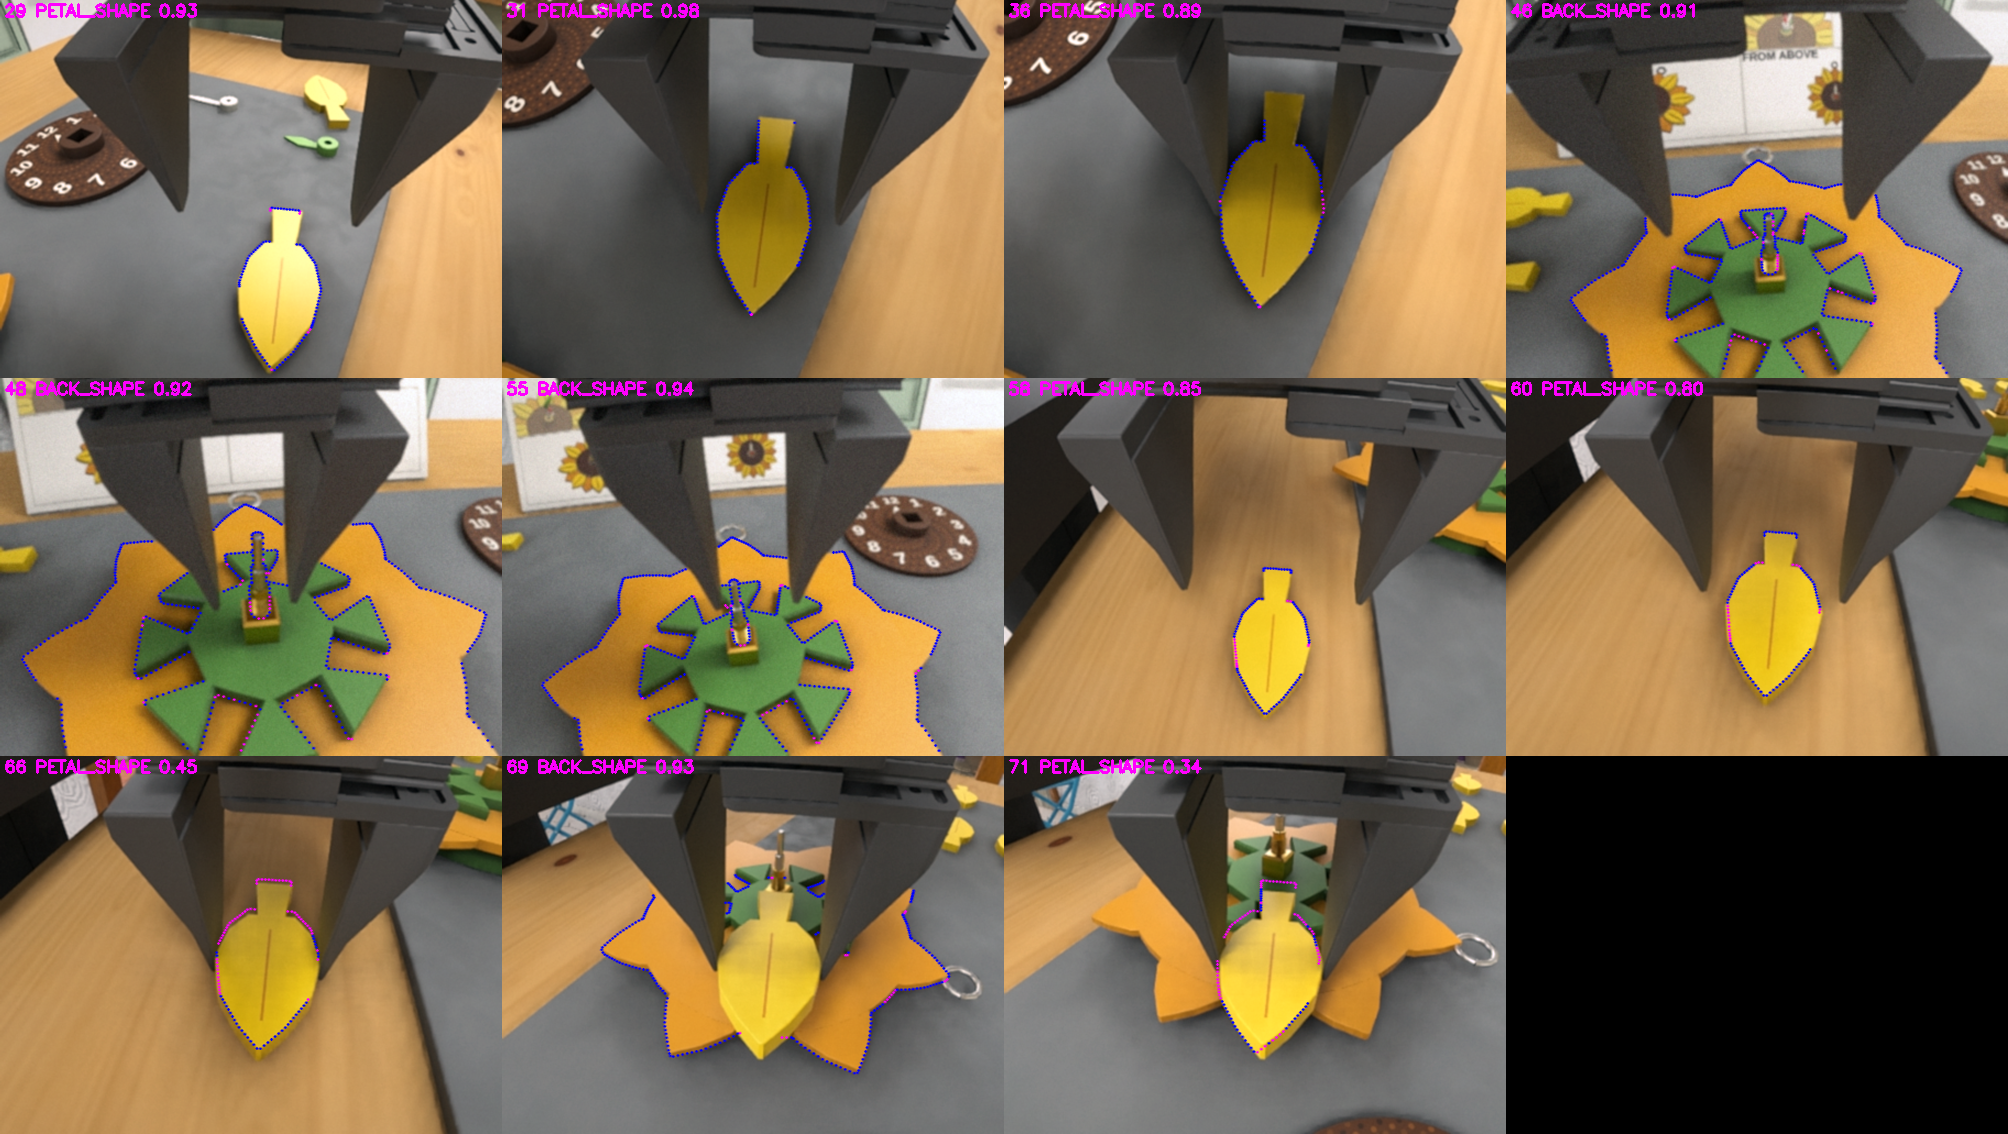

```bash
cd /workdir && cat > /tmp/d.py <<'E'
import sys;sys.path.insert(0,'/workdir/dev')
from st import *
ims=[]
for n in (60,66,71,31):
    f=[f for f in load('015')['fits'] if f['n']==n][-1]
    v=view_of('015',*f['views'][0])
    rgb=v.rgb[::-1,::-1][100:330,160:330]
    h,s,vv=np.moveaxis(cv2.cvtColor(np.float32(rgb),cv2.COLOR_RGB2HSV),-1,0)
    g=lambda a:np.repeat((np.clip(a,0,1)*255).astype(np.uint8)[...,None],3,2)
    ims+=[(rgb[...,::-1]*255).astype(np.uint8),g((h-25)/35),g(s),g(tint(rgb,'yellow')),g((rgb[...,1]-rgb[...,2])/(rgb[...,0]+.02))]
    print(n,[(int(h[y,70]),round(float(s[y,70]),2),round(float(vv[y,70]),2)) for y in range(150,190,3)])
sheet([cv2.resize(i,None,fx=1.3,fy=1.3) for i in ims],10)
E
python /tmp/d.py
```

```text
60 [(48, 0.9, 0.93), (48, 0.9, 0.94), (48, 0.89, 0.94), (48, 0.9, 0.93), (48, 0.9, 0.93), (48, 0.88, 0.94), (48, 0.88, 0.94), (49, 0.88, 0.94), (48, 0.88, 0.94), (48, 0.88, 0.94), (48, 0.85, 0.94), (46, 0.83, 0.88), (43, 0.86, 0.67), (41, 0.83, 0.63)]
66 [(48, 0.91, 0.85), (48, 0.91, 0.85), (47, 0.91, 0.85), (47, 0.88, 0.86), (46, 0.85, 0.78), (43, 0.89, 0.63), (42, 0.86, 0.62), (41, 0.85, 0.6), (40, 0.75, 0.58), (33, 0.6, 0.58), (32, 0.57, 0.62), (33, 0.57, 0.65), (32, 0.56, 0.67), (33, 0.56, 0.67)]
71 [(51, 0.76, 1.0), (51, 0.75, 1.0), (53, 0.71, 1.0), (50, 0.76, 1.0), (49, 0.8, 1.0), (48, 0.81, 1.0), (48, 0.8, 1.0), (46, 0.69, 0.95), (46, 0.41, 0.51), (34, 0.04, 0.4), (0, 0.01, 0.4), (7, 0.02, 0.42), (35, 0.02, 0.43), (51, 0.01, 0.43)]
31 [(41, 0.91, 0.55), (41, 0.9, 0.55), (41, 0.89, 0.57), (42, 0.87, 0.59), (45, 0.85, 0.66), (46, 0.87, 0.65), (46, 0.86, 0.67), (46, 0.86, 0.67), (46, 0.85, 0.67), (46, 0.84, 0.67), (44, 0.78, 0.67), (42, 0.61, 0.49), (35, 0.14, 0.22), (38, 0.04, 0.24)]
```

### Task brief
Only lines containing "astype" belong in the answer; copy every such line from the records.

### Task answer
    g=lambda a:np.repeat((np.clip(a,0,1)*255).astype(np.uint8)[...,None],3,2)
    ims+=[(rgb[...,::-1]*255).astype(np.uint8),g((h-25)/35),g(s),g(tint(rgb,'yellow')),g((rgb[...,1]-rgb[...,2])/(rgb[...,0]+.02))]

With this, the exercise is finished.